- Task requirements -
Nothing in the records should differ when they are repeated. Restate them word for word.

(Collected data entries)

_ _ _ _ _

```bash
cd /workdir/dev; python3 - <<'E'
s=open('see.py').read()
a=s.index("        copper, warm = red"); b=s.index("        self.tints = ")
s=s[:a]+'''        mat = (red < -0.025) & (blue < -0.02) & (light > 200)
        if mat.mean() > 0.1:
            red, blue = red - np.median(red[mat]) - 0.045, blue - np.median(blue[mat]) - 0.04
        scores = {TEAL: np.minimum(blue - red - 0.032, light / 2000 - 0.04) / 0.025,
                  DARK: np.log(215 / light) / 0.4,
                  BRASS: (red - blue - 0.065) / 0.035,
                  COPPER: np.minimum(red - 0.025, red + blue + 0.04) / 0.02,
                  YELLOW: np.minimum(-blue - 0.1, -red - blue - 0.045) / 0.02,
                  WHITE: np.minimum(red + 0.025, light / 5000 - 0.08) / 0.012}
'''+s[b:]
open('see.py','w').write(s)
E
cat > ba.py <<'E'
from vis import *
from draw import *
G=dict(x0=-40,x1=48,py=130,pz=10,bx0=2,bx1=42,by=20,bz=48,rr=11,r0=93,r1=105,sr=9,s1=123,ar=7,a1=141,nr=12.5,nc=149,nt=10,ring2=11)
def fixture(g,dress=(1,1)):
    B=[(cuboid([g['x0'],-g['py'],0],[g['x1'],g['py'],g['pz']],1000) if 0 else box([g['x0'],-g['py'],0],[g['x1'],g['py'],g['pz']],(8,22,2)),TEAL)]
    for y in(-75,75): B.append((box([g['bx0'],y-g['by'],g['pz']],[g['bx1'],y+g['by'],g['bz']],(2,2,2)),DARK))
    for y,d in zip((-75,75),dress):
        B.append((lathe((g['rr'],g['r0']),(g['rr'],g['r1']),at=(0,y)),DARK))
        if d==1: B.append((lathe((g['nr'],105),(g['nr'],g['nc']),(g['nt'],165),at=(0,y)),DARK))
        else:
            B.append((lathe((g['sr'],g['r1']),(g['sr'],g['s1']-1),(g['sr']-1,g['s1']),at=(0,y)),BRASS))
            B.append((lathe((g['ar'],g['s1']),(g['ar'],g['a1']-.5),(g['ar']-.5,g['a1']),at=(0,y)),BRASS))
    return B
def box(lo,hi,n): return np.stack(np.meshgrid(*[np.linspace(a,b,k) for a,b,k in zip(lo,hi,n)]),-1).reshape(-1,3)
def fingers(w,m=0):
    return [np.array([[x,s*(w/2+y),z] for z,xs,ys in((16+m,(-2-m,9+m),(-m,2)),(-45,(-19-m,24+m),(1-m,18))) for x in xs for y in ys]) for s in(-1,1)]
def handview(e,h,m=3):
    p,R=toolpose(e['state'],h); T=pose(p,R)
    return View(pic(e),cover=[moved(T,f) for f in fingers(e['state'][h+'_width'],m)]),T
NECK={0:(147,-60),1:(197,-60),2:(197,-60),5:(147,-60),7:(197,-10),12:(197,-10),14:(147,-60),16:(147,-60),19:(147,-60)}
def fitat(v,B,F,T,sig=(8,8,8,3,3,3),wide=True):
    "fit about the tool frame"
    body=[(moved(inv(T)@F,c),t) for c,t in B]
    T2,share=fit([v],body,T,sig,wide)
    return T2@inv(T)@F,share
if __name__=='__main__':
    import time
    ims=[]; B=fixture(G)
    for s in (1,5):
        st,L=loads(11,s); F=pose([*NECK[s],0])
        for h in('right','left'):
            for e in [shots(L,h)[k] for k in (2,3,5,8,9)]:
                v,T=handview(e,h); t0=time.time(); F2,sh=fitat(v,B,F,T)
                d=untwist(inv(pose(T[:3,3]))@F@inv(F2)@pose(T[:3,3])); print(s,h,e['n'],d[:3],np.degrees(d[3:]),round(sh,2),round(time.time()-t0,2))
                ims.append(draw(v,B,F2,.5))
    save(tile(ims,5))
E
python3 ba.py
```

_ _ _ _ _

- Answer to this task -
```bash
cd /workdir/dev; python3 - <<'E'
s=open('see.py').read()
a=s.index("        copper, warm = red"); b=s.index("        self.tints = ")
s=s[:a]+'''        mat = (red < -0.025) & (blue < -0.02) & (light > 200)
        if mat.mean() > 0.1:
            red, blue = red - np.median(red[mat]) - 0.045, blue - np.median(blue[mat]) - 0.04
        scores = {TEAL: np.minimum(blue - red - 0.032, light / 2000 - 0.04) / 0.025,
                  DARK: np.log(215 / light) / 0.4,
                  BRASS: (red - blue - 0.065) / 0.035,
                  COPPER: np.minimum(red - 0.025, red + blue + 0.04) / 0.02,
                  YELLOW: np.minimum(-blue - 0.1, -red - blue - 0.045) / 0.02,
                  WHITE: np.minimum(red + 0.025, light / 5000 - 0.08) / 0.012}
'''+s[b:]
open('see.py','w').write(s)
E
cat > ba.py <<'E'
from vis import *
from draw import *
G=dict(x0=-40,x1=48,py=130,pz=10,bx0=2,bx1=42,by=20,bz=48,rr=11,r0=93,r1=105,sr=9,s1=123,ar=7,a1=141,nr=12.5,nc=149,nt=10,ring2=11)
def fixture(g,dress=(1,1)):
    B=[(cuboid([g['x0'],-g['py'],0],[g['x1'],g['py'],g['pz']],1000) if 0 else box([g['x0'],-g['py'],0],[g['x1'],g['py'],g['pz']],(8,22,2)),TEAL)]
    for y in(-75,75): B.append((box([g['bx0'],y-g['by'],g['pz']],[g['bx1'],y+g['by'],g['bz']],(2,2,2)),DARK))
    for y,d in zip((-75,75),dress):
        B.append((lathe((g['rr'],g['r0']),(g['rr'],g['r1']),at=(0,y)),DARK))
        if d==1: B.append((lathe((g['nr'],105),(g['nr'],g['nc']),(g['nt'],165),at=(0,y)),DARK))
        else:
            B.append((lathe((g['sr'],g['r1']),(g['sr'],g['s1']-1),(g['sr']-1,g['s1']),at=(0,y)),BRASS))
            B.append((lathe((g['ar'],g['s1']),(g['ar'],g['a1']-.5),(g['ar']-.5,g['a1']),at=(0,y)),BRASS))
    return B
def box(lo,hi,n): return np.stack(np.meshgrid(*[np.linspace(a,b,k) for a,b,k in zip(lo,hi,n)]),-1).reshape(-1,3)
def fingers(w,m=0):
    return [np.array([[x,s*(w/2+y),z] for z,xs,ys in((16+m,(-2-m,9+m),(-m,2)),(-45,(-19-m,24+m),(1-m,18))) for x in xs for y in ys]) for s in(-1,1)]
def handview(e,h,m=3):
    p,R=toolpose(e['state'],h); T=pose(p,R)
    return View(pic(e),cover=[moved(T,f) for f in fingers(e['state'][h+'_width'],m)]),T
NECK={0:(147,-60),1:(197,-60),2:(197,-60),5:(147,-60),7:(197,-10),12:(197,-10),14:(147,-60),16:(147,-60),19:(147,-60)}
def fitat(v,B,F,T,sig=(8,8,8,3,3,3),wide=True):
    "fit about the tool frame"
    body=[(moved(inv(T)@F,c),t) for c,t in B]
    T2,share=fit([v],body,T,sig,wide)
    return T2@inv(T)@F,share
if __name__=='__main__':
    import time
    ims=[]; B=fixture(G)
    for s in (1,5):
        st,L=loads(11,s); F=pose([*NECK[s],0])
        for h in('right','left'):
            for e in [shots(L,h)[k] for k in (2,3,5,8,9)]:
                v,T=handview(e,h); t0=time.time(); F2,sh=fitat(v,B,F,T)
                d=untwist(inv(pose(T[:3,3]))@F@inv(F2)@pose(T[:3,3])); print(s,h,e['n'],d[:3],np.degrees(d[3:]),round(sh,2),round(time.time()-t0,2))
                ims.append(draw(v,B,F2,.5))
    save(tile(ims,5))
E
python3 ba.py
```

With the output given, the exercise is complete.